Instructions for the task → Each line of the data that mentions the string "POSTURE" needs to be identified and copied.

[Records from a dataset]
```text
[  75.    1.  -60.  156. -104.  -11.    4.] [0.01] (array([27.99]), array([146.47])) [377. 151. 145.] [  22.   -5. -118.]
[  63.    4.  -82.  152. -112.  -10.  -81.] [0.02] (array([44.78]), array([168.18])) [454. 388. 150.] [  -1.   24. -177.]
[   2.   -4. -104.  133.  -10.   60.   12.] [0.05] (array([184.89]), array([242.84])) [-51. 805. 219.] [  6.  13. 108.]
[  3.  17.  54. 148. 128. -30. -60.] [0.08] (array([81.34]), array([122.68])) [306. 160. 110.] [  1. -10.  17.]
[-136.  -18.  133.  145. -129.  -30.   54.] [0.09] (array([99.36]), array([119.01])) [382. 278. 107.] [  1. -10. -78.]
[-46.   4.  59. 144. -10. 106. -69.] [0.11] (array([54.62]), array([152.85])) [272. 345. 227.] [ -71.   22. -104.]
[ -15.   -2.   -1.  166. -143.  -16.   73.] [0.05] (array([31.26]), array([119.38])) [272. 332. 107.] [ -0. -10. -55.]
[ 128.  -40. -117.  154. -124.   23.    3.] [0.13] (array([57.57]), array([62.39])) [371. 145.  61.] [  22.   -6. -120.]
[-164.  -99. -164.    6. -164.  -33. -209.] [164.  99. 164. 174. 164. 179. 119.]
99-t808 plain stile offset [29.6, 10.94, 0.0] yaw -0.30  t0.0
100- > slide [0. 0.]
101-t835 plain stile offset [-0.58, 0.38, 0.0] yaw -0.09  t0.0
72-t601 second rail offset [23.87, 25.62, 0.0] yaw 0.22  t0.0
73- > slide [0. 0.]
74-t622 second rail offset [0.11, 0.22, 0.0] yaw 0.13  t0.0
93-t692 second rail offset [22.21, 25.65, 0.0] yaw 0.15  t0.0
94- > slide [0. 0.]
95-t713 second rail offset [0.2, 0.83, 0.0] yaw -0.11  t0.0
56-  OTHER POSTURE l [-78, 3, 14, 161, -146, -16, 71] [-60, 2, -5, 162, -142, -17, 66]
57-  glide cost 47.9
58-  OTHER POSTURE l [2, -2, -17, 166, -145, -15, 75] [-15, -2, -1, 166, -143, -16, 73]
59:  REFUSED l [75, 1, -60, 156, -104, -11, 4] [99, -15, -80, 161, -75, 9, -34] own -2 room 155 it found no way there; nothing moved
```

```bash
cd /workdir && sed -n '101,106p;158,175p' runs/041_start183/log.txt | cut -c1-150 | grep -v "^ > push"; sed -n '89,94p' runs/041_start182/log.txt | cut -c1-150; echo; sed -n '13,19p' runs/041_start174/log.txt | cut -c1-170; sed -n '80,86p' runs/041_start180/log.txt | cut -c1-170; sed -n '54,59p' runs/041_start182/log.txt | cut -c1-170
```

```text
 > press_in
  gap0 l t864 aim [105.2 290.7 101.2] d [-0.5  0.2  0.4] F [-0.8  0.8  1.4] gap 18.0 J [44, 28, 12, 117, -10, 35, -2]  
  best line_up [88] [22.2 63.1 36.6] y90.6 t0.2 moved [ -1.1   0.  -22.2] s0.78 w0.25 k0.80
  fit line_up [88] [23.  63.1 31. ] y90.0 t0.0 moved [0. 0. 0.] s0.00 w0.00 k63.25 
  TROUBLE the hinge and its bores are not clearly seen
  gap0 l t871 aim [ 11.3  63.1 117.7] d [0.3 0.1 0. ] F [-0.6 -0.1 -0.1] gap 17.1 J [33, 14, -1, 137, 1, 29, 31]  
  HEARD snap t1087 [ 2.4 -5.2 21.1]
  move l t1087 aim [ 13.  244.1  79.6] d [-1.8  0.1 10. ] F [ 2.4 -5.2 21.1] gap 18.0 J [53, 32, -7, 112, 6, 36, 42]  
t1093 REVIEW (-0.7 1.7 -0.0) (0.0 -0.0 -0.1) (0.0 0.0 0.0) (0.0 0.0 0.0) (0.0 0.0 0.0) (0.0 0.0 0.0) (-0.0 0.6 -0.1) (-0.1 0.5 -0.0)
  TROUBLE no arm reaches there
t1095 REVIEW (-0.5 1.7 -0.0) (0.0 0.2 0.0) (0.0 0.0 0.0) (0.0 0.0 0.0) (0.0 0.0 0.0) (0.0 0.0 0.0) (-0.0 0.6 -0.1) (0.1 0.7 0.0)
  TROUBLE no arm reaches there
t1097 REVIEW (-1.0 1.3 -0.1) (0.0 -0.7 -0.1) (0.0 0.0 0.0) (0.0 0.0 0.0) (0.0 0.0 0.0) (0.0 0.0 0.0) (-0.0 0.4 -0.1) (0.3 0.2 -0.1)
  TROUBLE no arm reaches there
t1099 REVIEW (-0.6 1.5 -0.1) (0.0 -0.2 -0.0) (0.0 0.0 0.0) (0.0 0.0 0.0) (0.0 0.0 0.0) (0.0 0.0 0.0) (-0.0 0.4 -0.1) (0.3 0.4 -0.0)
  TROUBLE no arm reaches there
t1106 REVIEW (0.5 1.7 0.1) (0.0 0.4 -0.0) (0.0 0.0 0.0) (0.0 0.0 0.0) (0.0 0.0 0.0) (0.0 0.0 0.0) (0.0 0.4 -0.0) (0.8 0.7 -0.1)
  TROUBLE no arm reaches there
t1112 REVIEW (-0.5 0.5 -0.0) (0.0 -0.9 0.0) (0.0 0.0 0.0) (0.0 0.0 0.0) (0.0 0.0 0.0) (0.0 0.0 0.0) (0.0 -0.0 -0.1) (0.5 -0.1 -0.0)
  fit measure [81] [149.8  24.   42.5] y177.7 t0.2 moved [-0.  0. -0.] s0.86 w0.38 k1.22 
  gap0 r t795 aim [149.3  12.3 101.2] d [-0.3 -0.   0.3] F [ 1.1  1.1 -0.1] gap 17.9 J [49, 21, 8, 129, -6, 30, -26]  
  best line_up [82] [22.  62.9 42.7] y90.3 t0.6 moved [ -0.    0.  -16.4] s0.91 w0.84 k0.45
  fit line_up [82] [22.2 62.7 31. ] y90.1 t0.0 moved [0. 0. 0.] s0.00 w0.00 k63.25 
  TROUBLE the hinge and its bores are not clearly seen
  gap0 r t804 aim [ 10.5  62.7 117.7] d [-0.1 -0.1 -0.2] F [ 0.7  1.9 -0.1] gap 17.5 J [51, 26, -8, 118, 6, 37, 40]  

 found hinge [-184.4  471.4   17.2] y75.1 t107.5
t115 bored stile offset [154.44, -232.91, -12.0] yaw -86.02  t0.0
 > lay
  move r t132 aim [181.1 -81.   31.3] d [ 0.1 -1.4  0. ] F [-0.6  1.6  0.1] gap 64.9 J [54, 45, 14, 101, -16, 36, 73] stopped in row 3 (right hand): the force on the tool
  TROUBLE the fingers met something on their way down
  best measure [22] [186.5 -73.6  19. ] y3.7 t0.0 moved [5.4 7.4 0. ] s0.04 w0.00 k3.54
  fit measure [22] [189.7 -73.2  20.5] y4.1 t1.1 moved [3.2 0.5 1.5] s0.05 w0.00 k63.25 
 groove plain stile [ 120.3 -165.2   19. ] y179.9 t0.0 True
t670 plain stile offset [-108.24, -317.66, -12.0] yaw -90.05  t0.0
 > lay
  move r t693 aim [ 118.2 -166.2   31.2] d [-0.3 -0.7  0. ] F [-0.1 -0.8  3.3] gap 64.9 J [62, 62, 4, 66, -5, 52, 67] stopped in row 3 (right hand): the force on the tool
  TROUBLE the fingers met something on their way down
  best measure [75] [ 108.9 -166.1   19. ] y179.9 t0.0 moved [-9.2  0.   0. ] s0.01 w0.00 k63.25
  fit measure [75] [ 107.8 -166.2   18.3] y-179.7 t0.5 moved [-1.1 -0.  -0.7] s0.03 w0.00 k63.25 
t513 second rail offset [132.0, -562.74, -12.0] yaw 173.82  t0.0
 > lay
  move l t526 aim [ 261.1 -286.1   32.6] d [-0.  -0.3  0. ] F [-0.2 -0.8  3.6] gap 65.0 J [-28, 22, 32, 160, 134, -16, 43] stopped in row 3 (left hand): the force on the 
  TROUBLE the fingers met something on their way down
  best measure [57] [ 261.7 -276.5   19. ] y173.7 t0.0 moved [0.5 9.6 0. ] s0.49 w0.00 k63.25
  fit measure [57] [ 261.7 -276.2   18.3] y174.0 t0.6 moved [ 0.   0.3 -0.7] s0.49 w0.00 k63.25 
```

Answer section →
56-  OTHER POSTURE l [-78, 3, 14, 161, -146, -16, 71] [-60, 2, -5, 162, -142, -17, 66]
58-  OTHER POSTURE l [2, -2, -17, 166, -145, -15, 75] [-15, -2, -1, 166, -143, -16, 73]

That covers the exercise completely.